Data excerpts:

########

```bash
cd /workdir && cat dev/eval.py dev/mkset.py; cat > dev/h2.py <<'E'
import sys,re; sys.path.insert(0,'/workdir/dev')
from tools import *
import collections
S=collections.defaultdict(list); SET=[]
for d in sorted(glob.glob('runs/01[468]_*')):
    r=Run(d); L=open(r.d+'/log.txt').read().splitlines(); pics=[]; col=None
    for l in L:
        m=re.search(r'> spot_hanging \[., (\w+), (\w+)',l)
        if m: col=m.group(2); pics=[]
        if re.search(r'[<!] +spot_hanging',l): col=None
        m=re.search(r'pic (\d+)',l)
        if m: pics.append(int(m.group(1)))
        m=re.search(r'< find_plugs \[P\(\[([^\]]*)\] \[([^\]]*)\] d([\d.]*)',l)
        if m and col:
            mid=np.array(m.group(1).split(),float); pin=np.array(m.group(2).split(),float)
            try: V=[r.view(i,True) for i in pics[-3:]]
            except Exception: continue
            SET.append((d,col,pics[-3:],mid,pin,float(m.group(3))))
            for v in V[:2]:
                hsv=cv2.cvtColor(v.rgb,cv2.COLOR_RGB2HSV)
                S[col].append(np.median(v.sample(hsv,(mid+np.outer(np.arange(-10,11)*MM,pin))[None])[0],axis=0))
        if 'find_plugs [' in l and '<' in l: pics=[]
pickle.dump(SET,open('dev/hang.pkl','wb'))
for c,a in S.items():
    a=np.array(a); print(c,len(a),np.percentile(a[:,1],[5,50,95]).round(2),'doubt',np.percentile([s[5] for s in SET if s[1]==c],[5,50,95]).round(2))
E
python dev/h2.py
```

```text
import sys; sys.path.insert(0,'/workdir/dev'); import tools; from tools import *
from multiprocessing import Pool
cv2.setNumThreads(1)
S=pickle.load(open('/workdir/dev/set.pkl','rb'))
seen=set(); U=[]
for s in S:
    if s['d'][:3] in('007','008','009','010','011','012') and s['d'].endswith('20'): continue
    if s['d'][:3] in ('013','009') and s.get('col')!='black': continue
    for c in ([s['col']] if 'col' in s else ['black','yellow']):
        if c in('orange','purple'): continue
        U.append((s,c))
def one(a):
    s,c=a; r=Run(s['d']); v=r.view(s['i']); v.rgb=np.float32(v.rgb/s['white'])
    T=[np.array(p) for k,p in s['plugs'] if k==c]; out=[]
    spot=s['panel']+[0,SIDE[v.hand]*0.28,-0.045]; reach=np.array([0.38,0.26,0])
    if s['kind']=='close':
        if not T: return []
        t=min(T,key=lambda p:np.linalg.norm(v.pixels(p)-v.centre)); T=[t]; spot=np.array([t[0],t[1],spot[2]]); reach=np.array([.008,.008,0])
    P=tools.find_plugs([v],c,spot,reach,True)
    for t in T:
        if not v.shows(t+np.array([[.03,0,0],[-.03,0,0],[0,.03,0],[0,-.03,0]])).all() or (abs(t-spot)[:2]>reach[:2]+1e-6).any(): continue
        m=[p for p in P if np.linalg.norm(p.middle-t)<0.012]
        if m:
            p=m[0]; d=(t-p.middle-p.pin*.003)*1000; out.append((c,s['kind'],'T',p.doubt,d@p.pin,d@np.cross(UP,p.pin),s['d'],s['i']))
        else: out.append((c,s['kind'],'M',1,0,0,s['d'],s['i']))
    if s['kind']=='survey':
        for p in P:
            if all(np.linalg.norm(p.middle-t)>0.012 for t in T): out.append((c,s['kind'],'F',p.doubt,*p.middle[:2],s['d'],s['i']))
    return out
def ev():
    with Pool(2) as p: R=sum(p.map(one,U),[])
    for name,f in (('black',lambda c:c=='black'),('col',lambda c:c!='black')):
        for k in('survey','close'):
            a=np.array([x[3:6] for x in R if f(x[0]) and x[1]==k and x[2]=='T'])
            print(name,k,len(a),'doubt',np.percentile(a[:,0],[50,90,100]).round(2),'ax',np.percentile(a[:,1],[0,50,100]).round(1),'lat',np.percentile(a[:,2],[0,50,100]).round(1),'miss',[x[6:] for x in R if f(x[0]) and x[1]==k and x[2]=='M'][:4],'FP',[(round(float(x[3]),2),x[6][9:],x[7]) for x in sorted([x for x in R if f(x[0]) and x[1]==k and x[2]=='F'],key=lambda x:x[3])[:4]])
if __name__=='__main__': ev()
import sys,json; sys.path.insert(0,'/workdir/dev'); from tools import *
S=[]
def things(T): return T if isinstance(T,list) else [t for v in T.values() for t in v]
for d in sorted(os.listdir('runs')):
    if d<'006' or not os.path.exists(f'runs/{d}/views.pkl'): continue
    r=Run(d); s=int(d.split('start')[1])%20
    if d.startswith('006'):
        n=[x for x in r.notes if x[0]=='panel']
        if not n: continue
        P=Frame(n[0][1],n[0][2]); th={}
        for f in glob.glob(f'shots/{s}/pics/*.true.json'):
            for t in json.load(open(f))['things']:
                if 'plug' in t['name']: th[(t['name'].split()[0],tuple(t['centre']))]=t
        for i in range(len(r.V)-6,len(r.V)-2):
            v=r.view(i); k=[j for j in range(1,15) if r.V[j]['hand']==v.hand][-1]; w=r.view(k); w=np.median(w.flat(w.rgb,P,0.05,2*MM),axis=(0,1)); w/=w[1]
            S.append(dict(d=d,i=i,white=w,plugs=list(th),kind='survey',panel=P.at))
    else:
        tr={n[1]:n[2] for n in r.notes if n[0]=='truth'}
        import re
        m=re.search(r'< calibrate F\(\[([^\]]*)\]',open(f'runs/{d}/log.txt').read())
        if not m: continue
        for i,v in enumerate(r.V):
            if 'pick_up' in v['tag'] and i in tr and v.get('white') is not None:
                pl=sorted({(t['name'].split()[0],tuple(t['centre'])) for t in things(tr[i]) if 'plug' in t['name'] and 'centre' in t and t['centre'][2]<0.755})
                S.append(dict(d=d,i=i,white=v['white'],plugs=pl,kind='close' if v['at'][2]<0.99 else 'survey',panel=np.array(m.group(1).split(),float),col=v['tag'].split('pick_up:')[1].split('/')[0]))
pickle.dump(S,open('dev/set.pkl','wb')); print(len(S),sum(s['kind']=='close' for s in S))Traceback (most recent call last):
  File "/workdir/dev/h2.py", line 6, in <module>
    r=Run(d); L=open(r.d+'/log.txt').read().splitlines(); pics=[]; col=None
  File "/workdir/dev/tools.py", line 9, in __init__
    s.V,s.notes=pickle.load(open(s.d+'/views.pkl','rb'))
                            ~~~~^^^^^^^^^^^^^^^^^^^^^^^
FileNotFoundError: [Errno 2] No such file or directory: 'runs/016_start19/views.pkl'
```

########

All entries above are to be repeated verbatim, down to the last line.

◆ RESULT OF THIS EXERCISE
```bash
cd /workdir && cat dev/eval.py dev/mkset.py; cat > dev/h2.py <<'E'
import sys,re; sys.path.insert(0,'/workdir/dev')
from tools import *
import collections
S=collections.defaultdict(list); SET=[]
for d in sorted(glob.glob('runs/01[468]_*')):
    r=Run(d); L=open(r.d+'/log.txt').read().splitlines(); pics=[]; col=None
    for l in L:
        m=re.search(r'> spot_hanging \[., (\w+), (\w+)',l)
        if m: col=m.group(2); pics=[]
        if re.search(r'[<!] +spot_hanging',l): col=None
        m=re.search(r'pic (\d+)',l)
        if m: pics.append(int(m.group(1)))
        m=re.search(r'< find_plugs \[P\(\[([^\]]*)\] \[([^\]]*)\] d([\d.]*)',l)
        if m and col:
            mid=np.array(m.group(1).split(),float); pin=np.array(m.group(2).split(),float)
            try: V=[r.view(i,True) for i in pics[-3:]]
            except Exception: continue
            SET.append((d,col,pics[-3:],mid,pin,float(m.group(3))))
            for v in V[:2]:
                hsv=cv2.cvtColor(v.rgb,cv2.COLOR_RGB2HSV)
                S[col].append(np.median(v.sample(hsv,(mid+np.outer(np.arange(-10,11)*MM,pin))[None])[0],axis=0))
        if 'find_plugs [' in l and '<' in l: pics=[]
pickle.dump(SET,open('dev/hang.pkl','wb'))
for c,a in S.items():
    a=np.array(a); print(c,len(a),np.percentile(a[:,1],[5,50,95]).round(2),'doubt',np.percentile([s[5] for s in SET if s[1]==c],[5,50,95]).round(2))
E
python dev/h2.py
```

```text
import sys; sys.path.insert(0,'/workdir/dev'); import tools; from tools import *
from multiprocessing import Pool
cv2.setNumThreads(1)
S=pickle.load(open('/workdir/dev/set.pkl','rb'))
seen=set(); U=[]
for s in S:
    if s['d'][:3] in('007','008','009','010','011','012') and s['d'].endswith('20'): continue
    if s['d'][:3] in ('013','009') and s.get('col')!='black': continue
    for c in ([s['col']] if 'col' in s else ['black','yellow']):
        if c in('orange','purple'): continue
        U.append((s,c))
def one(a):
    s,c=a; r=Run(s['d']); v=r.view(s['i']); v.rgb=np.float32(v.rgb/s['white'])
    T=[np.array(p) for k,p in s['plugs'] if k==c]; out=[]
    spot=s['panel']+[0,SIDE[v.hand]*0.28,-0.045]; reach=np.array([0.38,0.26,0])
    if s['kind']=='close':
        if not T: return []
        t=min(T,key=lambda p:np.linalg.norm(v.pixels(p)-v.centre)); T=[t]; spot=np.array([t[0],t[1],spot[2]]); reach=np.array([.008,.008,0])
    P=tools.find_plugs([v],c,spot,reach,True)
    for t in T:
        if not v.shows(t+np.array([[.03,0,0],[-.03,0,0],[0,.03,0],[0,-.03,0]])).all() or (abs(t-spot)[:2]>reach[:2]+1e-6).any(): continue
        m=[p for p in P if np.linalg.norm(p.middle-t)<0.012]
        if m:
            p=m[0]; d=(t-p.middle-p.pin*.003)*1000; out.append((c,s['kind'],'T',p.doubt,d@p.pin,d@np.cross(UP,p.pin),s['d'],s['i']))
        else: out.append((c,s['kind'],'M',1,0,0,s['d'],s['i']))
    if s['kind']=='survey':
        for p in P:
            if all(np.linalg.norm(p.middle-t)>0.012 for t in T): out.append((c,s['kind'],'F',p.doubt,*p.middle[:2],s['d'],s['i']))
    return out
def ev():
    with Pool(2) as p: R=sum(p.map(one,U),[])
    for name,f in (('black',lambda c:c=='black'),('col',lambda c:c!='black')):
        for k in('survey','close'):
            a=np.array([x[3:6] for x in R if f(x[0]) and x[1]==k and x[2]=='T'])
            print(name,k,len(a),'doubt',np.percentile(a[:,0],[50,90,100]).round(2),'ax',np.percentile(a[:,1],[0,50,100]).round(1),'lat',np.percentile(a[:,2],[0,50,100]).round(1),'miss',[x[6:] for x in R if f(x[0]) and x[1]==k and x[2]=='M'][:4],'FP',[(round(float(x[3]),2),x[6][9:],x[7]) for x in sorted([x for x in R if f(x[0]) and x[1]==k and x[2]=='F'],key=lambda x:x[3])[:4]])
if __name__=='__main__': ev()
import sys,json; sys.path.insert(0,'/workdir/dev'); from tools import *
S=[]
def things(T): return T if isinstance(T,list) else [t for v in T.values() for t in v]
for d in sorted(os.listdir('runs')):
    if d<'006' or not os.path.exists(f'runs/{d}/views.pkl'): continue
    r=Run(d); s=int(d.split('start')[1])%20
    if d.startswith('006'):
        n=[x for x in r.notes if x[0]=='panel']
        if not n: continue
        P=Frame(n[0][1],n[0][2]); th={}
        for f in glob.glob(f'shots/{s}/pics/*.true.json'):
            for t in json.load(open(f))['things']:
                if 'plug' in t['name']: th[(t['name'].split()[0],tuple(t['centre']))]=t
        for i in range(len(r.V)-6,len(r.V)-2):
            v=r.view(i); k=[j for j in range(1,15) if r.V[j]['hand']==v.hand][-1]; w=r.view(k); w=np.median(w.flat(w.rgb,P,0.05,2*MM),axis=(0,1)); w/=w[1]
            S.append(dict(d=d,i=i,white=w,plugs=list(th),kind='survey',panel=P.at))
    else:
        tr={n[1]:n[2] for n in r.notes if n[0]=='truth'}
        import re
        m=re.search(r'< calibrate F\(\[([^\]]*)\]',open(f'runs/{d}/log.txt').read())
        if not m: continue
        for i,v in enumerate(r.V):
            if 'pick_up' in v['tag'] and i in tr and v.get('white') is not None:
                pl=sorted({(t['name'].split()[0],tuple(t['centre'])) for t in things(tr[i]) if 'plug' in t['name'] and 'centre' in t and t['centre'][2]<0.755})
                S.append(dict(d=d,i=i,white=v['white'],plugs=pl,kind='close' if v['at'][2]<0.99 else 'survey',panel=np.array(m.group(1).split(),float),col=v['tag'].split('pick_up:')[1].split('/')[0]))
pickle.dump(S,open('dev/set.pkl','wb')); print(len(S),sum(s['kind']=='close' for s in S))Traceback (most recent call last):
  File "/workdir/dev/h2.py", line 6, in <module>
    r=Run(d); L=open(r.d+'/log.txt').read().splitlines(); pics=[]; col=None
  File "/workdir/dev/tools.py", line 9, in __init__
    s.V,s.notes=pickle.load(open(s.d+'/views.pkl','rb'))
                            ~~~~^^^^^^^^^^^^^^^^^^^^^^^
FileNotFoundError: [Errno 2] No such file or directory: 'runs/016_start19/views.pkl'
```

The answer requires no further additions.